What researcher would dis-establish the peer review system of their own
field by harming key journals because the "articles" might be findable
somewhere? Only someome more ignorant than today's newspaper journalists.
Sally's statements at their extreme implies researchers, who actually (not
libraries) control what journals are subscribed --through myriad means-- are
so confused about journals they would dismantle the very system that
supports the validation of their own research. The evidence is exactly the
opposite. They put up enormous barriers to protect their journals, and not
becuase they can't get the articles any other way! (they can get them many
ways right now-and have always had means to do so).

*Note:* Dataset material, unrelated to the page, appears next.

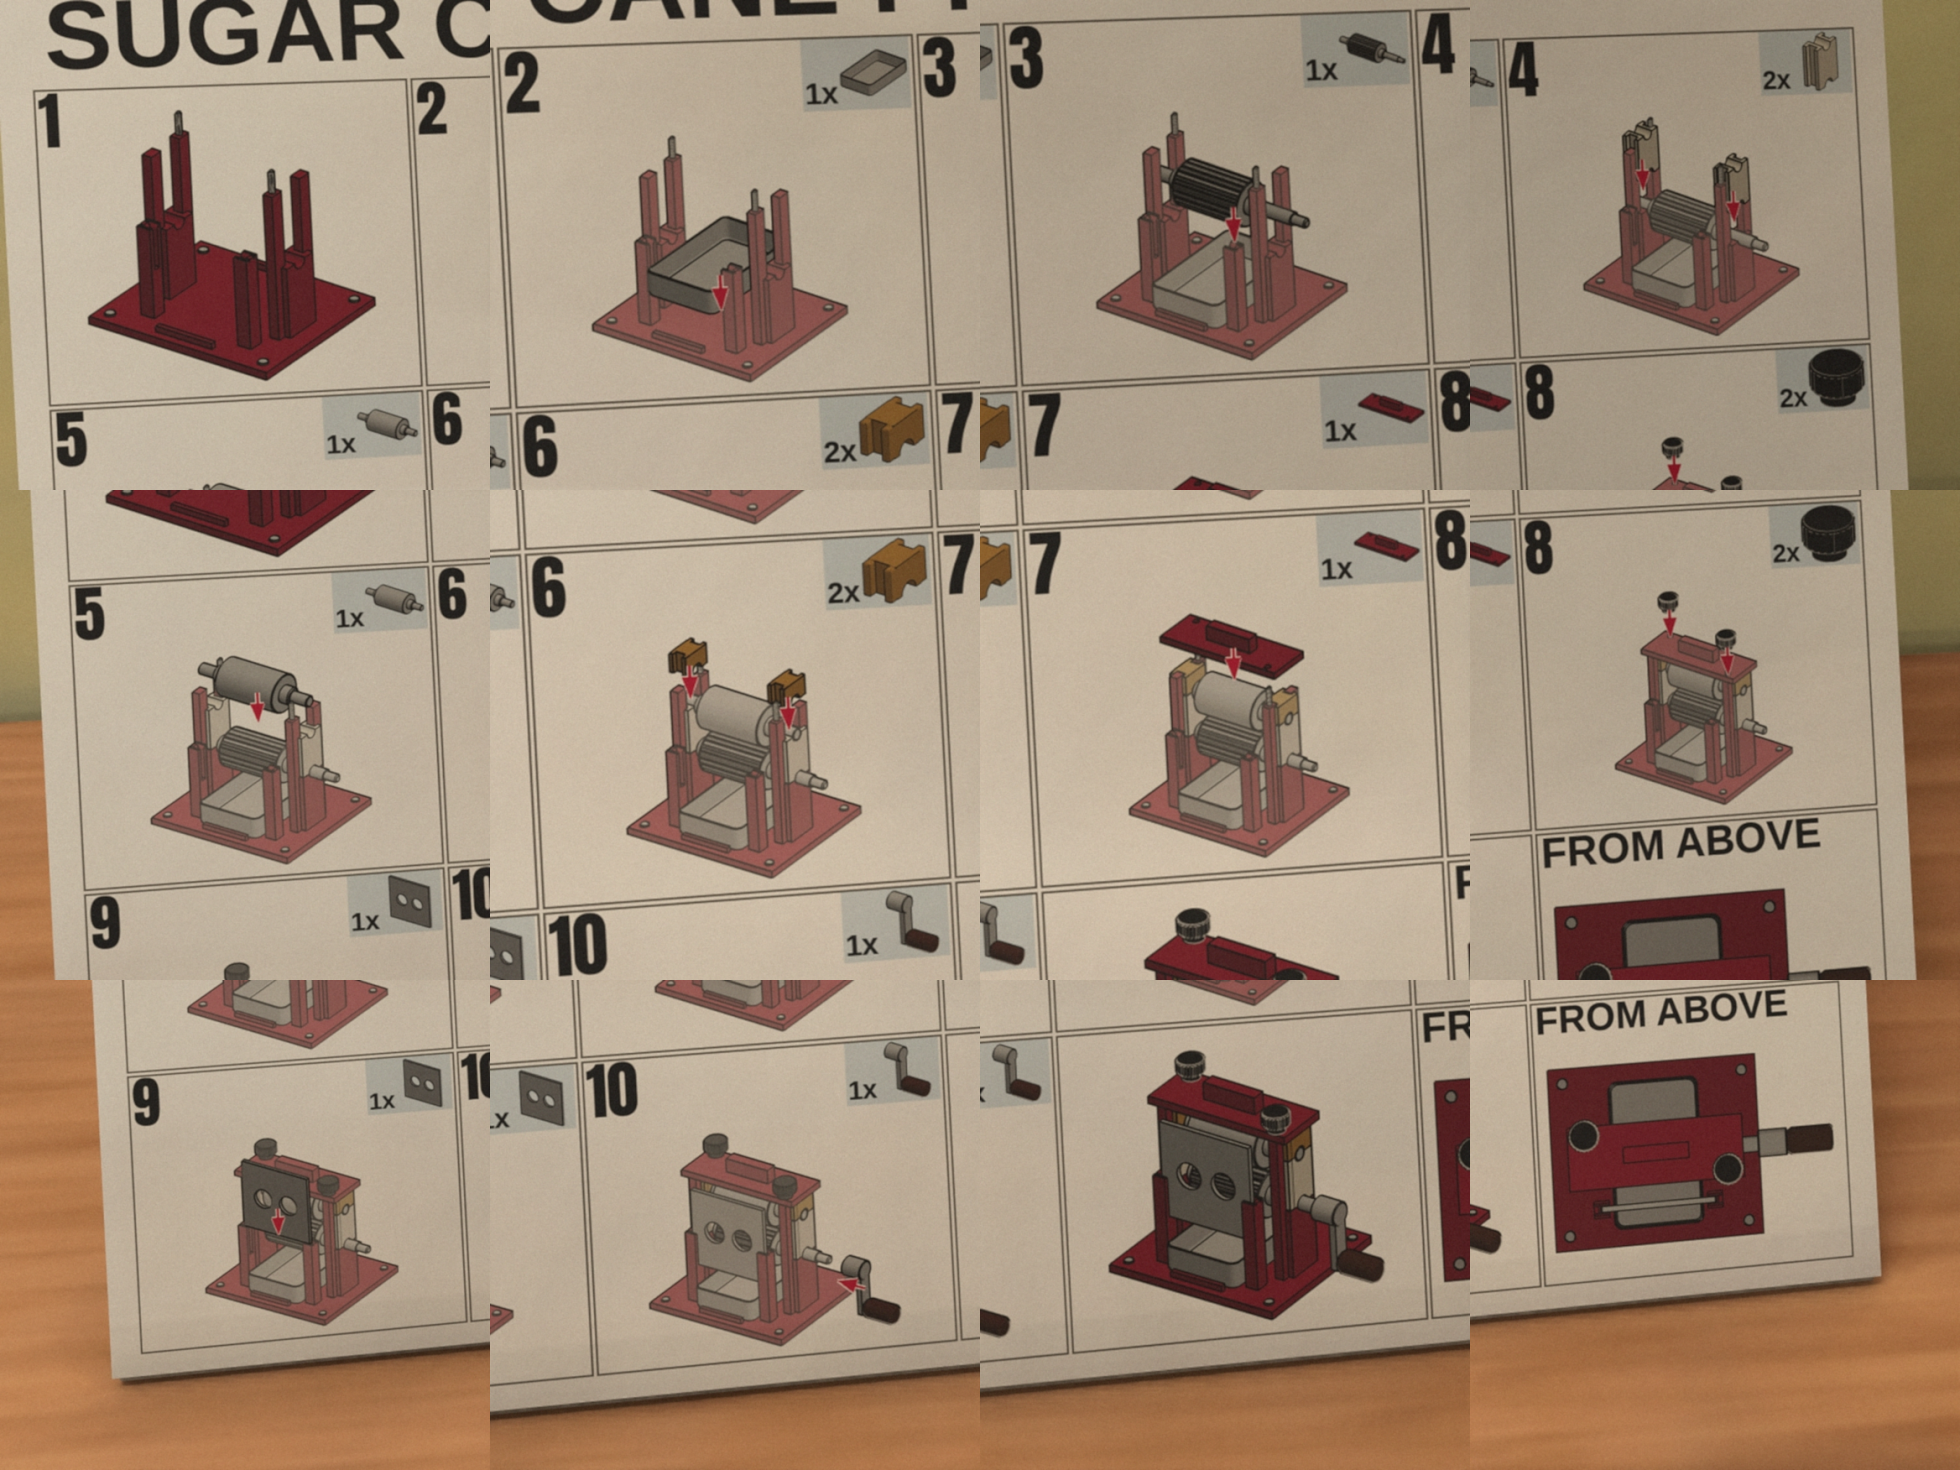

Science works because of peer review as imperfect as it might be.
Publisher's control peer review. That more than the print journals or the
electronic contents more even than the distribution responsiblity, is why
journals exist and will continue existing in some form as long as our
societies do science. If peer review didn't exist we'd have to invent it
anew to make sense of the cacaphony of unwashed propositions that get pushed
out as ideas claiming validity.

Publication, as every publisher knows is the end of a process. It is, and I
think publishers have been remiss in stating this, the process that we pay
for. All the emphasis on cost per thousand characters and cost per dowload
is an interesting aside because that isn't what we actually pay for. Those
are simply markers for the system the money supports. When publishers go on
about pounds and dollars and ounces and ems and pages, and systems did they
think librarians and scholars didn't know where the real costs were? Even
though the majority of publisher's can't seem to calculate, or won't discuss
the cost of the peer review system per se, we all know that's the value
proposition in publishing.

So stop selling journals by the pound (pun intended) and start talking about
where the real costs to the system reside--its the process not the print (or
e-print). And that process is the core reason for journals.

It is not obviated at all by OA, in fact the process of putting high quality
research out to the rest of the world will, by all accounts of research into
the results of OA, ENHANCE the demand for high quality peer review systems,
increasing the need for -oh, yes, publishers.